Il fatto che il bilinguismo provochi un ritardo di linguaggio è un falso mito da sfatare; tutti gli studi concordano che il cervello del bambino sia perfettamente in grado di gestire due o più lingue simultaneamente sin dalla nascita. Nelle prime fasi di sviluppo del linguaggio potrebbe sembrare che i bambini bilingue dicano meno parole, ma il conteggio è da fare sommando i vocaboli di entrambe le lingue.
Il consiglio è sempre quello di rivolgersi al bimbo nella propria lingua madre. L'unica controindicazione al bilinguismo è se i genitori parlano al proprio bambino in una lingua in cui sono poco competenti; in quel caso il rischio è che faccia confusione».
Quando preoccuparsi se proprio non parla o non si capisce quello che dice?
«Esistono alcune tappe di acquisizione del linguaggio che, sempre tenendo conto della grande variabilità interindividuale tra i bambini, sono da considerare per capire se è il caso di effettuare un approfondimento diagnostico.
Una delle più significative è costituita da 50 parole a 18 mesi. Se un bambino a quest'età ancora non parla bisogna capire se ci sono le basi per il linguaggio e soprattutto se il bambino è sufficientemente stimolato e nel modo giusto.

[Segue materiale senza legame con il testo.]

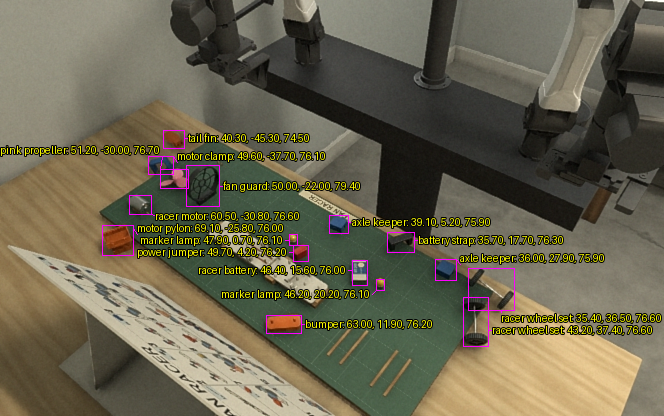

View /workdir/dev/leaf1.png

Siamo predisposti geneticamente per imparare a parlare, ma impariamo a farlo sentendo parlare chi ci è vicino, in particolare nei primi anni di vita. Quindi i genitori costituiscono la miglior risorsa del proprio bambino nella stimolazione del linguaggio dei loro bimbi. Un altro criterio è l'intelligibilità dell'eloquio:
- a 18 mesi: 25%,
- a 2 anni : 50%,
- a 3 anni: 50% -75%.
Perciò è importante preoccuparsi, non nel senso di andare in ansia, ma nel vero significato letterale della parola, cioè OCCUPARSI DI, fare qualcosa per aiutare il proprio bimbo a parlare».